SAP reported its preliminary financial results for the fourth quarter ended December 31, 2019.The firm's Q4 net profit rose to €2.18 billion from €1.79 billion last year. Buoyed by a 32% rise in Q4 cloud revenue, SAP guided up its sales outlook for 2020 around 2% to as much as €29.7 billion. It also pumped up its profit target to up to €9.3 billion from a previous estimate of €9.1 billion.

SAP hit all of its 2019 revenue and profit targets.

For the full year new cloud bookings were €2.27 billion, up 25% (up 21% at constant currencies) and up 31% excluding Infrastructure-as-a-Service (IaaS). Cloud subscriptions and support backlog increased 23%, exceeding €12 billion at year-end. Cloud revenue was €6.93 billion (IFRS) or €6.77 billion (non-IFRS at constant currencies), achieving the full year outlook (€6.7 to €7.0 billion non-IFRS at constant currencies). Software licenses revenue decreased 2% (down 5% at constant currencies) year over year to €4.53 billion. New cloud and software license order entry exceeded €11.5 billion and grew by 10% year over year (7% at constant currencies). Cloud and software revenue was €23.01 billion (IFRS) or €22.49 billion (non-IFRS at constant currencies), achieving the full year outlook (€22.4 to €22.7 billion non-IFRS at constant currencies). Total revenue was up 12% year over year to €27.55 billion (IFRS), up 12% (non-IFRS) and up 9% at (non-IFRS at constant currencies).

The share of more predictable revenue grew by 2 percentage points year-over-year to 67% for the full year 2019.

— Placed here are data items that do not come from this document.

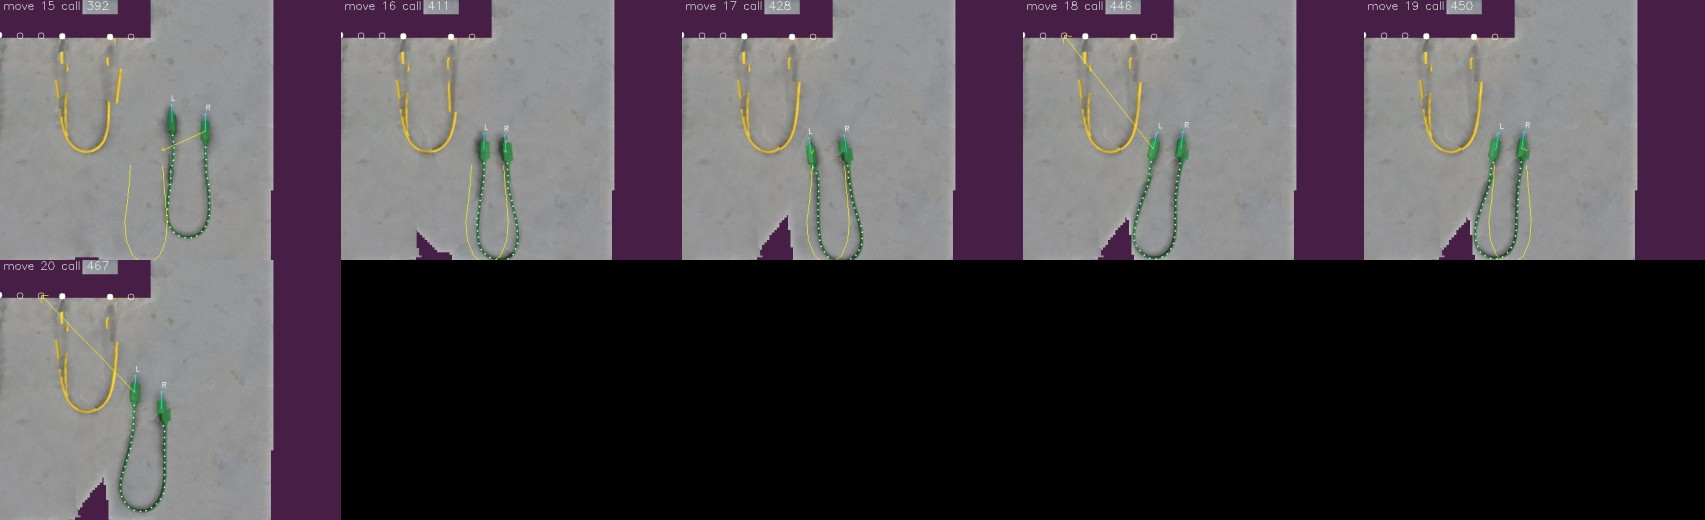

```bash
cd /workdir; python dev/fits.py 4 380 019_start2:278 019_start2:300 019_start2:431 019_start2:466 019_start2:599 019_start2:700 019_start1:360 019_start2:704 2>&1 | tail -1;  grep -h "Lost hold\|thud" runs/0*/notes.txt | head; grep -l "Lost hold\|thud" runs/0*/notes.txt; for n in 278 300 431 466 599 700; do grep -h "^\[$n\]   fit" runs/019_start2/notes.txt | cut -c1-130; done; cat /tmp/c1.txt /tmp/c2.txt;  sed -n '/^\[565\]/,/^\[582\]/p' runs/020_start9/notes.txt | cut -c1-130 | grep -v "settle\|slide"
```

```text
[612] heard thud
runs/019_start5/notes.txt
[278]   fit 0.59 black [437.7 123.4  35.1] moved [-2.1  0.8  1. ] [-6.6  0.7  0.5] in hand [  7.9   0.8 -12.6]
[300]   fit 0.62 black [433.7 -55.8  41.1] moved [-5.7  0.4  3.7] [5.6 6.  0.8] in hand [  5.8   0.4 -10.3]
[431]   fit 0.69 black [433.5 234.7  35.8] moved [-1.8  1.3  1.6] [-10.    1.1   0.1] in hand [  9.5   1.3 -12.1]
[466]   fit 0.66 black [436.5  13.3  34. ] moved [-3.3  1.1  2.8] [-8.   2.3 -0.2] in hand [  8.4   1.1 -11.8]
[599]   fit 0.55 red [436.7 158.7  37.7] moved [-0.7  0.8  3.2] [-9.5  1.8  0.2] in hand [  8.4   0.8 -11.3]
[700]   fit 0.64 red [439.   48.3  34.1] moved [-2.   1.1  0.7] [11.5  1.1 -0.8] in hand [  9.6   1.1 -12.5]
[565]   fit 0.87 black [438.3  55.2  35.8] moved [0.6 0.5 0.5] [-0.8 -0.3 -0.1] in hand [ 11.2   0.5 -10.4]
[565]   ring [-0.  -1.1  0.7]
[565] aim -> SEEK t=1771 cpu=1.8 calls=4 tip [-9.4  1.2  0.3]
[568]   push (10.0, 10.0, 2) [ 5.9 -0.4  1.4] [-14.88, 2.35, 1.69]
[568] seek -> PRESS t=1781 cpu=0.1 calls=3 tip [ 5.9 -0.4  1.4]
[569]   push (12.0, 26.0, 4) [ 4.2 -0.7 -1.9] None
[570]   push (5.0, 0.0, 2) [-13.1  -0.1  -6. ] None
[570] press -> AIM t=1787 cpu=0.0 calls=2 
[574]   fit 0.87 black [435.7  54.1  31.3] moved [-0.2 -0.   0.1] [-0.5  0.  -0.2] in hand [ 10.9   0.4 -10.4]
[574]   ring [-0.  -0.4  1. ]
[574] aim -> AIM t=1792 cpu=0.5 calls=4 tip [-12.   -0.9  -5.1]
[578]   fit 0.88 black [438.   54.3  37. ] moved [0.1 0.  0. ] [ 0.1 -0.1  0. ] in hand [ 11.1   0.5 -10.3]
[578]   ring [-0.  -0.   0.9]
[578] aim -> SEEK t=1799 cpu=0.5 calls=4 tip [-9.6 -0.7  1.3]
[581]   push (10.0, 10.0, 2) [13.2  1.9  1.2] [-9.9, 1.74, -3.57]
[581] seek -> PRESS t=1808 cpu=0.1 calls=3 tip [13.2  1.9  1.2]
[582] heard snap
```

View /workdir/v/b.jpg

Cloud gross margin increased 4.9 percentage points year over year to 63.5% (IFRS) and increased by 5.2 percentage points year over year to 68.2% (non-IFRS).

As expected, IFRS operating profit, operating margin and earnings per share were impacted by higher acquisition-related charges due to the Qualtrics acquisition and the charges from SAP's global restructuring program announced in early 2019. In addition, IFRS operating profit, operating margin and earnings per share were impacted by higher share-based compensation (due to the Qualtrics acquisition and the strong SAP share price increase over the year). For the full year, IFRS operating profit was down 21% to €4.50 billion and operating margin decreased 6.8 percentage points year over year to 16.3% (IFRS). Non-IFRS operating profit at constant currencies was €7.96 billion, achieving the full year outlook (€7.85 to €8.05 billion non-IFRS at constant currencies). Non-IFRS operating margin expanded by 0.8 percentage points year over year (non-IFRS) and 0.6 percentage points (non-IFRS at constant currencies).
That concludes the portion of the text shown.